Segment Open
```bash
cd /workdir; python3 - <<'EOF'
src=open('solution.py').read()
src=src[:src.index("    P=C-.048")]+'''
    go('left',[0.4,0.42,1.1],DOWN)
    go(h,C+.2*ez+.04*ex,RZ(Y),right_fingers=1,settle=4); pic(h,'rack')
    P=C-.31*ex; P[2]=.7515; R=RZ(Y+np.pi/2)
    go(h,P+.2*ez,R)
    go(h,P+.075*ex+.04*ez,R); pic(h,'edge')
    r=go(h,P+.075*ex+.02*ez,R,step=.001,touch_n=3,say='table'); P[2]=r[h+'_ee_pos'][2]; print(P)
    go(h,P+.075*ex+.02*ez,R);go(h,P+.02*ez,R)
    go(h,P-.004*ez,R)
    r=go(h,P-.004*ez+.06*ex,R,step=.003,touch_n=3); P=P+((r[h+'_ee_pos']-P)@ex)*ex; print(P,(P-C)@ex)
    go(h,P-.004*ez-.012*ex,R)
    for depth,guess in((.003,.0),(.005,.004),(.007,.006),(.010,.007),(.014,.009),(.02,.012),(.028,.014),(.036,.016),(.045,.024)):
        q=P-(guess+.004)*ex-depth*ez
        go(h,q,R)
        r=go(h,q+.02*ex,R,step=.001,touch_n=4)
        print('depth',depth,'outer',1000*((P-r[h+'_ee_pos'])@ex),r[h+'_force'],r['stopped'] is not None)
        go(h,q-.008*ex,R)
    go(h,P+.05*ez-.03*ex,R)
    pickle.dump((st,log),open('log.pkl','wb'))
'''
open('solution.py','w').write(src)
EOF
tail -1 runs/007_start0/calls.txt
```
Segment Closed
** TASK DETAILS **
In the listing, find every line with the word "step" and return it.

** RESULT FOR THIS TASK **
    r=go(h,P+.075*ex+.02*ez,R,step=.001,touch_n=3,say='table'); P[2]=r[h+'_ee_pos'][2]; print(P)
    r=go(h,P-.004*ez+.06*ex,R,step=.003,touch_n=3); P=P+((r[h+'_ee_pos']-P)@ex)*ex; print(P,(P-C)@ex)
        r=go(h,q+.02*ex,R,step=.001,touch_n=4)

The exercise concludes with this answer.